Após sofrerem sucessivas derrotas na Justiça, que impede a cobrança de contribuições "assistenciais" e "confederativas" de empregados não sindicalizados, os sindicatos profissionais, contando com a inoportuna ajuda dos sindicatos patronais, acabaram inventando um novo "tributo" para as empresas: a "taxa negocial" ou "taxa de assistência em negociações sindicais".
Essa taxa, que tem sido sutilmente inserida em Convenções Coletivas de Trabalho, com vistas a ganhar aparência oficial, impõe às empresas a obrigação de contribuir para o sindicato dos empregados, a expensas exclusivamente suas, segundo valores fixados em função da remuneração e da quantidade de empregados do estabelecimento.

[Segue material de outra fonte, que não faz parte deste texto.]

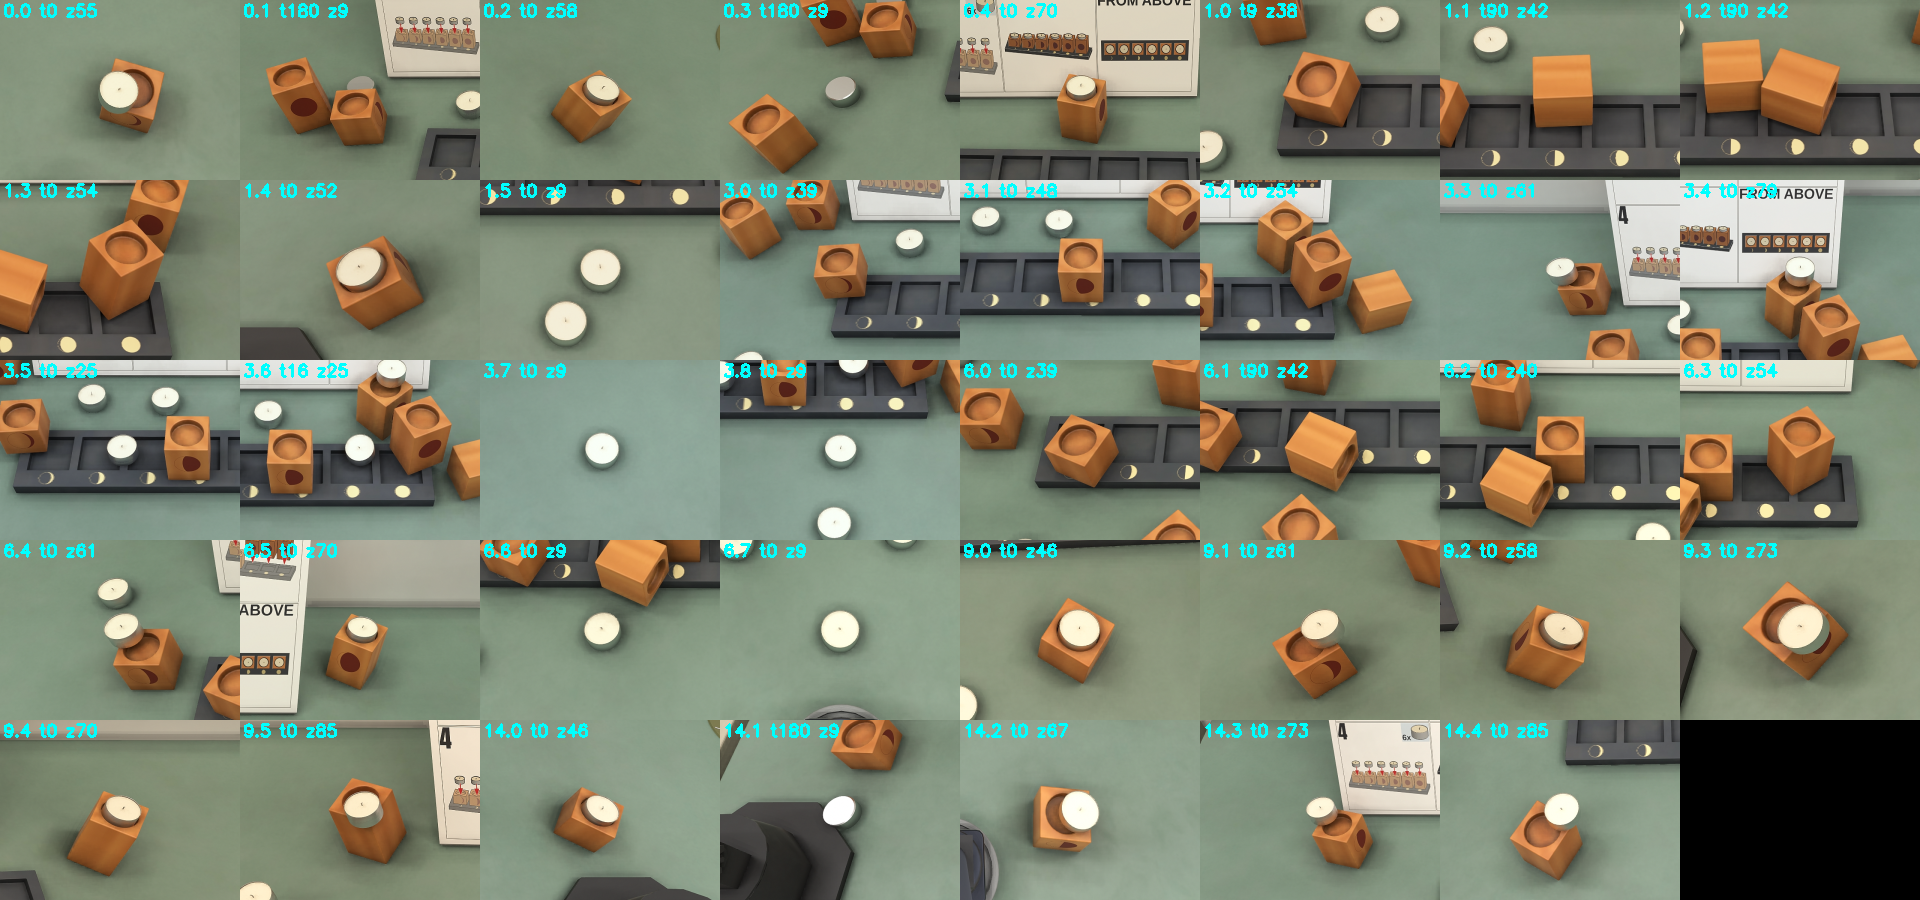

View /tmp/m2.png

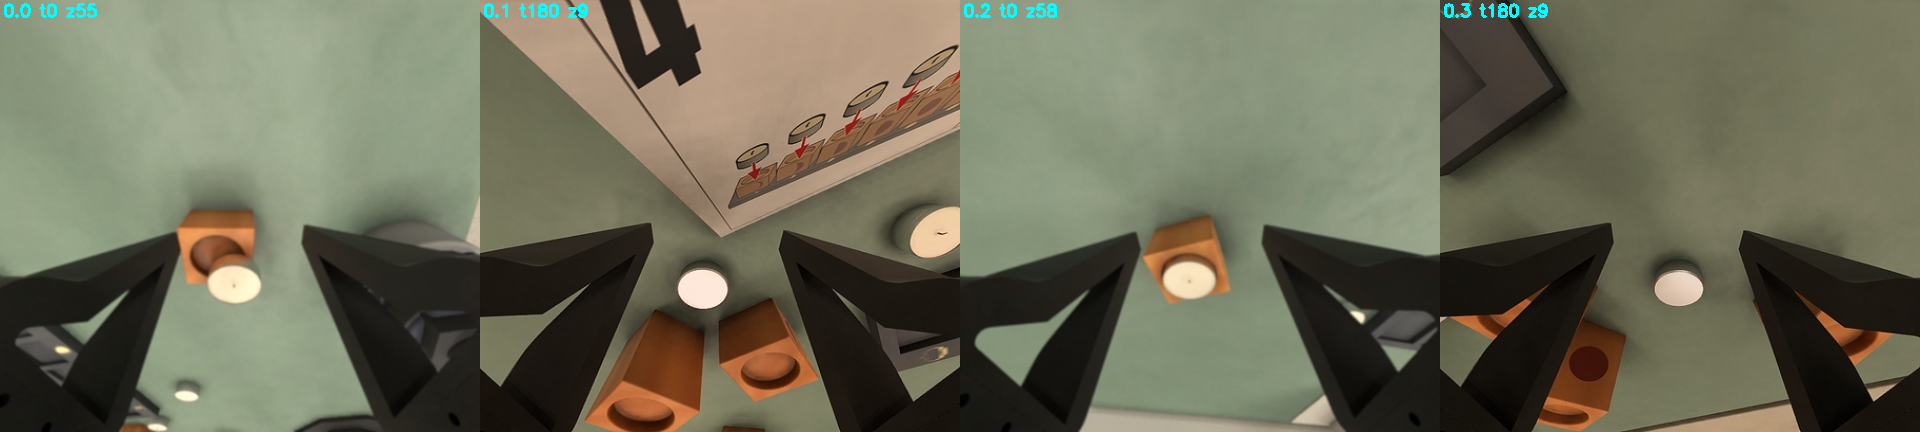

No entanto, esse vergonhoso "tributo", que representa custo adicional para as empresas, carece de validade jurídica.
A estipulação da taxa negocial é, de fato, nula, seja por sua própria ilicitude, seja por não se referir a condições "para reger as relações individuais de trabalho", seja se efetuar, via de regra, por quem não detém poderes especiais para tanto, seja, ainda, por constituir enriquecimento sem causa do sindicato dos empregados.
O juiz Homero Batista Mateus da Silva, da 14ª Vara do Trabalho de São Paulo, em julgado recente1, levanta inclusive a falta de autorização constitucional para a adoção de outras fontes de custeio das entidades sindicais, já que, no seu entender, o art. 548 "e" da CLT não foi sequer recepcionado pela Constiuição Federal de 1988.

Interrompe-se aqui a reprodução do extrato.